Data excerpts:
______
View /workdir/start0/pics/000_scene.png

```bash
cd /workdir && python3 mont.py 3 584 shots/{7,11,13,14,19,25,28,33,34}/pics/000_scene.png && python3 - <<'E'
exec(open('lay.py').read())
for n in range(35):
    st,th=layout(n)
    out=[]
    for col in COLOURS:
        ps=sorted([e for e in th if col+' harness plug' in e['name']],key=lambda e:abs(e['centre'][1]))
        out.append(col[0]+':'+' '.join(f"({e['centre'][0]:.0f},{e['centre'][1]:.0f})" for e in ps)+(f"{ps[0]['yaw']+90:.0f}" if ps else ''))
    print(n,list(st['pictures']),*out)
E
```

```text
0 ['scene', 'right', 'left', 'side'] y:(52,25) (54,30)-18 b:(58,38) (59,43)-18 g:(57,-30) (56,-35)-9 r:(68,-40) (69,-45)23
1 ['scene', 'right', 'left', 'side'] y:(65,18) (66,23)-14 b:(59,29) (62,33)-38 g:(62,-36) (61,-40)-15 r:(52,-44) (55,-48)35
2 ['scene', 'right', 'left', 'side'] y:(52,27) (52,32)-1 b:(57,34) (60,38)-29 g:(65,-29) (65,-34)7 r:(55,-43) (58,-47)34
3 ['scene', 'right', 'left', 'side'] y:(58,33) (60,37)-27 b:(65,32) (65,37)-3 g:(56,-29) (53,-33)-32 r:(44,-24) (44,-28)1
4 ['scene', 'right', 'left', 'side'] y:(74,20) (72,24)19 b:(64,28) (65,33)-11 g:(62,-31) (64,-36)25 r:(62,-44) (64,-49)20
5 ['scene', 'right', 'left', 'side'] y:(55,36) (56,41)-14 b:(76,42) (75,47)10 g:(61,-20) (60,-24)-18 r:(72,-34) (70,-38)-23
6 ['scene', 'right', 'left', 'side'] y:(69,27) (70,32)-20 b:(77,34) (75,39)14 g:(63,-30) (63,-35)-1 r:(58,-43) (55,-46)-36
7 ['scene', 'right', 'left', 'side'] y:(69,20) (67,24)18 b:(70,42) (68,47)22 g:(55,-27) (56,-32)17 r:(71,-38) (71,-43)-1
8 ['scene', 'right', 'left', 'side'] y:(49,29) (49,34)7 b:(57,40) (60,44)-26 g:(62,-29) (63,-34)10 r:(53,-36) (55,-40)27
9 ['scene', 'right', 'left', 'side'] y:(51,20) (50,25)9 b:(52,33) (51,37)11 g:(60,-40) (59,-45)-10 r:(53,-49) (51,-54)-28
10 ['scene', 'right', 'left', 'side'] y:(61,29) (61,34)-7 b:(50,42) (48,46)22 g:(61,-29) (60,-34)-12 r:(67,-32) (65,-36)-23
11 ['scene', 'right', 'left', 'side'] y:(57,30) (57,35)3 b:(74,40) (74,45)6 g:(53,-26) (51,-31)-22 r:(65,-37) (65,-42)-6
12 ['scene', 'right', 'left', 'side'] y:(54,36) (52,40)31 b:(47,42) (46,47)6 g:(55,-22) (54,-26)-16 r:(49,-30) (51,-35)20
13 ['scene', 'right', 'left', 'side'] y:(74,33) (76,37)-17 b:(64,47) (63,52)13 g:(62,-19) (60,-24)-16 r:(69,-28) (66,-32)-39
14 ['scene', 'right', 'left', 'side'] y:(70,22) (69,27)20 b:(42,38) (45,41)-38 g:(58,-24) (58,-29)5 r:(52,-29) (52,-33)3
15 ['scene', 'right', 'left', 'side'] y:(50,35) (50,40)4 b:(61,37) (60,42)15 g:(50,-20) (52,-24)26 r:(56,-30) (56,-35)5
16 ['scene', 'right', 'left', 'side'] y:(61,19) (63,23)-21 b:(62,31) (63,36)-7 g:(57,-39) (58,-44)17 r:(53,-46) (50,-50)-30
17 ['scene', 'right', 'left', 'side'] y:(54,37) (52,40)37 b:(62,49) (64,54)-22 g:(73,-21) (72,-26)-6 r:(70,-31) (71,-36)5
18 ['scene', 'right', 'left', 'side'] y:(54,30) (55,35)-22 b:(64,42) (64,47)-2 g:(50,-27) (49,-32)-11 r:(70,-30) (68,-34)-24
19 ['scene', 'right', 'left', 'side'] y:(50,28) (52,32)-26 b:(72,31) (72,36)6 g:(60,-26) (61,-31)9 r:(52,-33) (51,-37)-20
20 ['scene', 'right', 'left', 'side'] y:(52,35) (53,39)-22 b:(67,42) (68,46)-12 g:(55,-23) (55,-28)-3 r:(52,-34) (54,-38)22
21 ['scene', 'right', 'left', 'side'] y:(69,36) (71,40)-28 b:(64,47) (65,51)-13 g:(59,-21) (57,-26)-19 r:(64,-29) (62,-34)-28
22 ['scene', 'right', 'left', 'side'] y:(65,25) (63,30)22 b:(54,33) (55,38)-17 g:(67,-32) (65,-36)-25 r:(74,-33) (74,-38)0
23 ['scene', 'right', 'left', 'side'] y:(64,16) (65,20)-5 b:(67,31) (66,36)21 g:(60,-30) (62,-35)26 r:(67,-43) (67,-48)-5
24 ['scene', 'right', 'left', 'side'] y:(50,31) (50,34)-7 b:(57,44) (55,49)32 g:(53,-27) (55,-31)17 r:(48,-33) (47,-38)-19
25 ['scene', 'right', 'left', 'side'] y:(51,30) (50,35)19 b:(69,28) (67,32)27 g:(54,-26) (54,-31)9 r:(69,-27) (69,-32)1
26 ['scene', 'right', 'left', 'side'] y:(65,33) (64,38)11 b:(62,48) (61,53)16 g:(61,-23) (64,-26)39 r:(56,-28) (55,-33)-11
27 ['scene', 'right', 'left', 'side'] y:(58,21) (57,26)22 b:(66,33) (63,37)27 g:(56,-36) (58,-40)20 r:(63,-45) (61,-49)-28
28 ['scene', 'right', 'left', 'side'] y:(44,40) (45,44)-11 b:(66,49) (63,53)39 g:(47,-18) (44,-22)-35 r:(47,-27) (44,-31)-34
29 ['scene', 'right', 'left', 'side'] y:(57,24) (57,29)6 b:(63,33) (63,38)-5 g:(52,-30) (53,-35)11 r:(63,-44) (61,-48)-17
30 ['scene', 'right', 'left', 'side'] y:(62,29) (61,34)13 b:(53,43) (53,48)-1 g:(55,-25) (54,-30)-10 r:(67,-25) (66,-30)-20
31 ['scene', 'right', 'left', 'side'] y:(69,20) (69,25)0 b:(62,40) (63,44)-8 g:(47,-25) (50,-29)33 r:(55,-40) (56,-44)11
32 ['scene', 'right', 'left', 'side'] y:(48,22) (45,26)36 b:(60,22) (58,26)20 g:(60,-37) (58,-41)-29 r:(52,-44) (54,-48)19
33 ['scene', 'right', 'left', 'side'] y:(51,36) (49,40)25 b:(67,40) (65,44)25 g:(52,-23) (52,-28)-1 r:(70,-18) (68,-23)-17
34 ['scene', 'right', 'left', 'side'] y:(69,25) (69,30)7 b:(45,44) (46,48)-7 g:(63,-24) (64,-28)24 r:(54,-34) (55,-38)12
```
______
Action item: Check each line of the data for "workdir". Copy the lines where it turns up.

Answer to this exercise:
View /workdir/start0/pics/000_scene.png
cd /workdir && python3 mont.py 3 584 shots/{7,11,13,14,19,25,28,33,34}/pics/000_scene.png && python3 - <<'E'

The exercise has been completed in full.